フジサンケイビジネスアイが米ブルームバーグの協力を得て世界の金融経済情報を掲載する「グローバルファイナンス面」を開始して5周年を迎えたのを記念して4日、安倍晋三首相のブレーンで内閣官房参与の浜田宏一・エール大学名誉教授による「アベノミクスと日本経済再生」と題したセミナーが都内で開かれた。首相が10月1日か2日に行う来年4月に消費税率を予定通り8%に引き上げるかの最終判断について、「消費税率を引き上げても景気が減速して歳入面ではマイナスになる」と述べ、増税実施の1年延期か税率を来年から毎年1%ずつ引き上げる案を改めて主張した。

 予定通りの実施に慎重な理由として、4~6月期の実質国内総生産(GDP)で、設備投資が前期比0.1%減となったことを挙げ「企業が過剰設備を抱える中で投資は増えておらず、増税時期を延期することが日本経済にとって必要」と述べた。

 ただ消費税増税そのものには反対ではなく、「上げないで済ますのは難しい」と指摘。国際的な法人税率の引き下げ競争が広がる中、将来的に法人税など他の税収が頭打ちとなることが予想されるためで「(将来は)もっと消費税に頼らないといけない」との見解を示した。

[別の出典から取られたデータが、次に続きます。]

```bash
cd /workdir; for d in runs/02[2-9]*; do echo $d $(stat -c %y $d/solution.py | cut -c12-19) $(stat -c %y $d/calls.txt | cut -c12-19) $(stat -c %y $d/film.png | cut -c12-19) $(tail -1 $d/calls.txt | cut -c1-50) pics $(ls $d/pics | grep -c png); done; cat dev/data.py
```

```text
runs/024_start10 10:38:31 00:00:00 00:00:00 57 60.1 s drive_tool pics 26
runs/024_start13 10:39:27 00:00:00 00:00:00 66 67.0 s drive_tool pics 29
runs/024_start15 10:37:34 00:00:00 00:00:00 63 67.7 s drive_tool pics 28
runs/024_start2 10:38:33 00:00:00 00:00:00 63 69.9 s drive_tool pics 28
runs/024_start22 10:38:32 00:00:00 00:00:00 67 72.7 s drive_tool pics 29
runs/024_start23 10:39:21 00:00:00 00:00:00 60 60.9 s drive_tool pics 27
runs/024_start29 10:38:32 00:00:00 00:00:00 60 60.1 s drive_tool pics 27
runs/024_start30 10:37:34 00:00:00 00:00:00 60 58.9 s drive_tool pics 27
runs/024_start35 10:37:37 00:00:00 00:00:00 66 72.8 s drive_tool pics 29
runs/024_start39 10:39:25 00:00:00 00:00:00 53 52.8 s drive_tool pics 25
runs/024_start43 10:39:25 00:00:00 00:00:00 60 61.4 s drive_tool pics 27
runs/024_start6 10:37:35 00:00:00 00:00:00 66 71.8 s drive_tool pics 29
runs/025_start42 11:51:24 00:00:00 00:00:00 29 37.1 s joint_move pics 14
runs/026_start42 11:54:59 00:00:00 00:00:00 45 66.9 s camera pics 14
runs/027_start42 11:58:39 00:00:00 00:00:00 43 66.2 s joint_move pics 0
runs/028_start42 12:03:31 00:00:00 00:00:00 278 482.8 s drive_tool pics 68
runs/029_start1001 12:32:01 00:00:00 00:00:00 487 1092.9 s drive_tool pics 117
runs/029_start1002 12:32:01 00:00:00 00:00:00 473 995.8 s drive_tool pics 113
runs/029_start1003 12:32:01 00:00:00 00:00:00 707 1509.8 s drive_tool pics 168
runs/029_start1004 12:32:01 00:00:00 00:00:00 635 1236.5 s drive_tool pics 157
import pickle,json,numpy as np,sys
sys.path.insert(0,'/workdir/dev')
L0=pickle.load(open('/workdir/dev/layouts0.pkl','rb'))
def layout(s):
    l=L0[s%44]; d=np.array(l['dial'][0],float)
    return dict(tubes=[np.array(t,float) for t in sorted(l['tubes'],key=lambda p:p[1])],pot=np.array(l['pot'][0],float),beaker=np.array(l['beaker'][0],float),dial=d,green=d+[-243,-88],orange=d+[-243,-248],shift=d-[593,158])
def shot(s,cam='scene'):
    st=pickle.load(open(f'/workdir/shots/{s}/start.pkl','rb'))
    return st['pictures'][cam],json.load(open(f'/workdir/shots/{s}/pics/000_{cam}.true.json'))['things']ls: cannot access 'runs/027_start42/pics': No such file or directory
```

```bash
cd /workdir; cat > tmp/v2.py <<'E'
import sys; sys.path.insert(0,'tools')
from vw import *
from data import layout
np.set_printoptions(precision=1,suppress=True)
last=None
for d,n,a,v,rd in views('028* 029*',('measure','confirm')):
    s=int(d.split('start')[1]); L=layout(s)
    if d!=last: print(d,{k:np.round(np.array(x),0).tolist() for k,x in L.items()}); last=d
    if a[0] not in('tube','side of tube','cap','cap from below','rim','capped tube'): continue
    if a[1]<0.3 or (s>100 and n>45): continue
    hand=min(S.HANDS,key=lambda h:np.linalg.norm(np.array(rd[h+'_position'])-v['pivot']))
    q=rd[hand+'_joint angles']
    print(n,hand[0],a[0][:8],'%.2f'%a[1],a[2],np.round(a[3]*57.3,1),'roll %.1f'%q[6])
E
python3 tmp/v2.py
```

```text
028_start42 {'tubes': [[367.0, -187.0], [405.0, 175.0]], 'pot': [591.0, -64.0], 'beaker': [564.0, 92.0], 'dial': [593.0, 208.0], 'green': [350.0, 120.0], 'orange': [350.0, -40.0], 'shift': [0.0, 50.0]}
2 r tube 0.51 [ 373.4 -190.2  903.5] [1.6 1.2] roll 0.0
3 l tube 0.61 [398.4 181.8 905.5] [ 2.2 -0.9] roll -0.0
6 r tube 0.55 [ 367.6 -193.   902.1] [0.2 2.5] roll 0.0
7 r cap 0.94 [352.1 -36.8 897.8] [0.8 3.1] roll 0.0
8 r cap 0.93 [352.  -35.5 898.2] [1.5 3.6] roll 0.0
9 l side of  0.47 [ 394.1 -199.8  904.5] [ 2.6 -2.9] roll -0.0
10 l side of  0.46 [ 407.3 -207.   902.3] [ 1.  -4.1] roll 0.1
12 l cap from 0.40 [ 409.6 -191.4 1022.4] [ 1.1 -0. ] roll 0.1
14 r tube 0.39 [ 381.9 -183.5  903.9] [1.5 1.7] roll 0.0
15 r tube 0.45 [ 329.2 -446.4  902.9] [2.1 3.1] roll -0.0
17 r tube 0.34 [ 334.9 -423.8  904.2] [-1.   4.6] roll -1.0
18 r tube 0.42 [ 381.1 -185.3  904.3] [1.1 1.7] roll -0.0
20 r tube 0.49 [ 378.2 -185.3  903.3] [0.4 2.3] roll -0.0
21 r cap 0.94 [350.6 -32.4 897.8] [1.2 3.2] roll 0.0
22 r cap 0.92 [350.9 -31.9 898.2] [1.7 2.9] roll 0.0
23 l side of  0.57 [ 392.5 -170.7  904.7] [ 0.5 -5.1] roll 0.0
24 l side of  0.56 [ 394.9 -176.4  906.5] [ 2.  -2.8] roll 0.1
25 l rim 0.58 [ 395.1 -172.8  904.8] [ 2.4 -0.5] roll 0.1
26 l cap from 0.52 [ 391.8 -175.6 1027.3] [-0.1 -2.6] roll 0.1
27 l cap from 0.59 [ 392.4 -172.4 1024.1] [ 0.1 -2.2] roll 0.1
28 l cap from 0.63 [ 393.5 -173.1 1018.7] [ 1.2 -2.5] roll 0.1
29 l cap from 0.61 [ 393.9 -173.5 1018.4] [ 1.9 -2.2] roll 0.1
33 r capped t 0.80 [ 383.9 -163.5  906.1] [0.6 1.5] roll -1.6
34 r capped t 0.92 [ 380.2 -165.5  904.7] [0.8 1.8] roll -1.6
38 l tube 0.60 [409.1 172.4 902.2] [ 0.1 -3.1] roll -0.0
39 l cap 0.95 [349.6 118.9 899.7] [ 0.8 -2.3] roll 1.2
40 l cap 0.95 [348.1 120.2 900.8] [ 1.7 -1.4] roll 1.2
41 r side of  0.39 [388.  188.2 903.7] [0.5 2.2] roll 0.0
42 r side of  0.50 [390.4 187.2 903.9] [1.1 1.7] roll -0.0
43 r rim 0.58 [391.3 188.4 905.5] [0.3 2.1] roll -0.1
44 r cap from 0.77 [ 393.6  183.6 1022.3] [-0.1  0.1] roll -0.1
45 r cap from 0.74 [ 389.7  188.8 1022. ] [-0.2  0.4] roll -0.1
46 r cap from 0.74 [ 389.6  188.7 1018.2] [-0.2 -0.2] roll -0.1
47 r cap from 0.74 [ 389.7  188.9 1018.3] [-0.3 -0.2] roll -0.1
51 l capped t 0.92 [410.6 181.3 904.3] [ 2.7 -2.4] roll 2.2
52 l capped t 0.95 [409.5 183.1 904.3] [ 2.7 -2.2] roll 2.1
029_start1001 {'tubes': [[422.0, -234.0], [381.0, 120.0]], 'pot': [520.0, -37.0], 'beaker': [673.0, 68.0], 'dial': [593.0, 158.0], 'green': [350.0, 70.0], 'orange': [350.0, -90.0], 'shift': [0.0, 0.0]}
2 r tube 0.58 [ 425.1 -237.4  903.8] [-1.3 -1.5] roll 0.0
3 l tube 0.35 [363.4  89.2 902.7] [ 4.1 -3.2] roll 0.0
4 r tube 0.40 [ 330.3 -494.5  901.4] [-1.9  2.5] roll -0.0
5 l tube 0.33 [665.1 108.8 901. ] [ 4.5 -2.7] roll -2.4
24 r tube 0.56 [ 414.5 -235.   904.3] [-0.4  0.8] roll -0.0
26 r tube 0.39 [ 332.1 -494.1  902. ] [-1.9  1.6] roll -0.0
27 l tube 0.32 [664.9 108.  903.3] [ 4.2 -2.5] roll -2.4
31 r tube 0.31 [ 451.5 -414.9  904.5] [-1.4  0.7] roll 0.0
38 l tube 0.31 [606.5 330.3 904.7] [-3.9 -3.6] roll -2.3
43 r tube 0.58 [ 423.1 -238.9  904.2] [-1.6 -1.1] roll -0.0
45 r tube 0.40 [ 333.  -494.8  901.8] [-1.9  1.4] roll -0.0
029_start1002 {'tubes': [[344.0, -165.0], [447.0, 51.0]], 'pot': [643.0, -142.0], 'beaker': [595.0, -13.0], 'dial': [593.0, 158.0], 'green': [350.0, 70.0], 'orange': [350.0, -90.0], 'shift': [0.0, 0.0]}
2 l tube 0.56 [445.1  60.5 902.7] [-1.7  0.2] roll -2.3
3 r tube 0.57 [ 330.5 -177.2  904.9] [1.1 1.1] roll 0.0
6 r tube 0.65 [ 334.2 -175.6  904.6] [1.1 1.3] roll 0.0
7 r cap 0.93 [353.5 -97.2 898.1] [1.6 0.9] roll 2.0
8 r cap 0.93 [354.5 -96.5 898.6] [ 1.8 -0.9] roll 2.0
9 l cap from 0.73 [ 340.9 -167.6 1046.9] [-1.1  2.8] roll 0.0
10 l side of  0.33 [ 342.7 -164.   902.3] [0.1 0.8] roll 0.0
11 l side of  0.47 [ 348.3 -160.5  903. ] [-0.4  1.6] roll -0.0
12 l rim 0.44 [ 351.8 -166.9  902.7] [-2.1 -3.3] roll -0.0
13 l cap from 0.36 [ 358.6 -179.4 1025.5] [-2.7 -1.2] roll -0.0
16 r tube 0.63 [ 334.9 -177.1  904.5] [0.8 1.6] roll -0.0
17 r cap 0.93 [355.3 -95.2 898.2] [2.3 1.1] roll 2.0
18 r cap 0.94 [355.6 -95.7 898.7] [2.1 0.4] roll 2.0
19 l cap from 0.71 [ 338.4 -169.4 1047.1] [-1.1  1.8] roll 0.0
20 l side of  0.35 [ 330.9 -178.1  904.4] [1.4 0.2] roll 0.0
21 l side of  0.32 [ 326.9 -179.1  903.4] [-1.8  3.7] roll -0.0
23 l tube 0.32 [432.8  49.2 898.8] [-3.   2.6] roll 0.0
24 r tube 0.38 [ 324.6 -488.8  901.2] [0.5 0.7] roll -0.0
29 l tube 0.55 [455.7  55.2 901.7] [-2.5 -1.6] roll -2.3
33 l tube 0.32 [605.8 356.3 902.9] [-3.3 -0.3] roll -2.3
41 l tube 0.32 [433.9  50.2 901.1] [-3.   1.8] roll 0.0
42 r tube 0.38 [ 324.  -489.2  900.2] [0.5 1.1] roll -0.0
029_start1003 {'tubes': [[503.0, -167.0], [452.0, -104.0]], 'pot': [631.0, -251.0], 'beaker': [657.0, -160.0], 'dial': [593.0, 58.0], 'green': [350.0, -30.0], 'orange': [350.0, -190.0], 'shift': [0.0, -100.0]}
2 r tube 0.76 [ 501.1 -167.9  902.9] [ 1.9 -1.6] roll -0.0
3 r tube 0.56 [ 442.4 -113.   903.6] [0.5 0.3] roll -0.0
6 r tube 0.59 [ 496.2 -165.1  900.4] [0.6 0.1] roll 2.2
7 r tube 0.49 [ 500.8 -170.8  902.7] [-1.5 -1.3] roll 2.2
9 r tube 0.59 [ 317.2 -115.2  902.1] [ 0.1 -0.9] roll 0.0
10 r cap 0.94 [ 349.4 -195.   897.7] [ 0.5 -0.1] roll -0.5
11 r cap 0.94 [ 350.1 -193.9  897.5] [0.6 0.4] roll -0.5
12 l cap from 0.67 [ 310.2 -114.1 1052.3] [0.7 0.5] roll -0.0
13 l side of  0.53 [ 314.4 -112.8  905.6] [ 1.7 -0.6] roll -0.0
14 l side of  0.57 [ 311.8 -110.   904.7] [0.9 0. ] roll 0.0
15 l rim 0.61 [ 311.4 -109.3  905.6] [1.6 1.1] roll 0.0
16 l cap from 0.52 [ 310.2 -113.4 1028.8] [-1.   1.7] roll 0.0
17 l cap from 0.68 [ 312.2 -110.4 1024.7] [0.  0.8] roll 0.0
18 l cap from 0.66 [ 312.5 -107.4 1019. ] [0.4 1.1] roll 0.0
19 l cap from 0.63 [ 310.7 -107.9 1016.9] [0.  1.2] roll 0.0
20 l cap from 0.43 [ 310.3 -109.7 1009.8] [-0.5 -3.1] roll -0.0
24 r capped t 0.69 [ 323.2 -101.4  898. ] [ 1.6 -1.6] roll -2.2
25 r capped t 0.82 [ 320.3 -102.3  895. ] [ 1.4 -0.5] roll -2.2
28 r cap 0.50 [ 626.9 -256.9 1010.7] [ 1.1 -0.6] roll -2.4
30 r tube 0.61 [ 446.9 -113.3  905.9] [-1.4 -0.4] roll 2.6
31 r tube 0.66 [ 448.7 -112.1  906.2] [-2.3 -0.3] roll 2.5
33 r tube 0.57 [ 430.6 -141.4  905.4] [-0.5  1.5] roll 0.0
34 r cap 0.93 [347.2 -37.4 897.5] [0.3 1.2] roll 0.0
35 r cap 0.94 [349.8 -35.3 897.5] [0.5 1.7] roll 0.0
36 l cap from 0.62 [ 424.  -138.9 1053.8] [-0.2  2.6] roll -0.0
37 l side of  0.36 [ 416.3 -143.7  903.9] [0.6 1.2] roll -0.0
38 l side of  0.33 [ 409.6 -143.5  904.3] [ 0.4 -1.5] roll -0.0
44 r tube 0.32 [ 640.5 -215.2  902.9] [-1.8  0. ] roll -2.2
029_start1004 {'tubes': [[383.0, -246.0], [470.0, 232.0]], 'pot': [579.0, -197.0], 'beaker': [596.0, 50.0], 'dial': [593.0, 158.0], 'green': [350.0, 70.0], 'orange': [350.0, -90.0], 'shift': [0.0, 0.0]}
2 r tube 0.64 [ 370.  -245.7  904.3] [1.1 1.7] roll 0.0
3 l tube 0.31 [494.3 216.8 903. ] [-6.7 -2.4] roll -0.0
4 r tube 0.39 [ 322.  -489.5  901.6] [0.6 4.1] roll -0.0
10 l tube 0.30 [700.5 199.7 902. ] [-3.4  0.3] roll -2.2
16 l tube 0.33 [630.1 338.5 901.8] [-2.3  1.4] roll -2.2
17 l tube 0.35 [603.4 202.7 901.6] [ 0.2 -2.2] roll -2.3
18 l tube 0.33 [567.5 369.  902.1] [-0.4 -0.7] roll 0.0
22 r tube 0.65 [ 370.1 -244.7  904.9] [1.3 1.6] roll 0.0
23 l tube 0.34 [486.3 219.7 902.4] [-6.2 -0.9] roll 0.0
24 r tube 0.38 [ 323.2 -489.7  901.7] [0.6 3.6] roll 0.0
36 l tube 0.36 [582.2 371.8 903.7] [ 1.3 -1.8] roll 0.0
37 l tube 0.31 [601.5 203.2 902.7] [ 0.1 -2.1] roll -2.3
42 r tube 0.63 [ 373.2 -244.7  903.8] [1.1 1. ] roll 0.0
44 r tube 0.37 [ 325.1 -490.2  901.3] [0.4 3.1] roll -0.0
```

 一方、浜田氏らの助言を受け入れる形で進められる経済政策「アベノミクス」については「国内景気に着実に機能した」と強調。特に第1の矢の「大胆な金融緩和」は日銀が4月に打ち出した市場に供給するお金を2年で2倍に増やし、物価上昇率2%を目指す「量的・質的金融緩和」の効果で円高是正と株高が進行。この結果、株高による資産効果や、耐久消費財などを購入する好循環も生まれており「第1の矢は予想以上に(うまく)働いた」と説明。「米国でもアベノミクスに対して疑念を呈する人はほとんどいない」と胸を張った。

 第2の矢の「機動的な財政出動」については、2012年度補正予算で計上した緊急経済対策の効果で公共投資の伸長率が高まるなど「(効果が)強く出始めている」と述べた。

 金融緩和と財政出動の効果で4~6月期の実質GDPは年率換算で前期比2.6%増と3四半期連続でプラス成長を記録。経済が持ち直しの動きを強める中で、浜田氏は「第3の矢も非常に重要になる」と強調。安倍首相は6月の「成長戦略」で、規制緩和や企業の設備投資を活性化する投資減税などを進める方針を打ち出した。浜田氏は成長戦略の柱として将来の労働の担い手として移民受け入れなどの規制緩和を求めた。ただ政府主導の産業政策は難しいとして「政府が成長戦略でできることは少ない」と指摘。「政府は炭素税など公共財、環境問題などに取り組むべきだ」と主張した。

転載終わり

浜田宏一教授は、個人的にも尊敬していた方です。

しかしながら、「消費税増税は歳入にマイナス」と言っておきながら、毎年1%ずつの引き上げには賛成していることがどうしても理解に苦しみます。たとえ、1%ポイント分の増税でも景気の悪化と歳入のマイナスを招く可能性があるからです。また、この提案は静岡県立大学の本田悦朗教授も主張していますが、産業界からは評判が悪く、難航は必至です。

いずれにしても、有識者会議では、消費税増税にGOサインが出されたようなものであり、安倍総理の決断が最後のよりどころとなります。政治家や官僚、マスコミの方には、増税に頼らない財政再建と社会保障の充実は可能だということをもっと研究をして欲しいものです。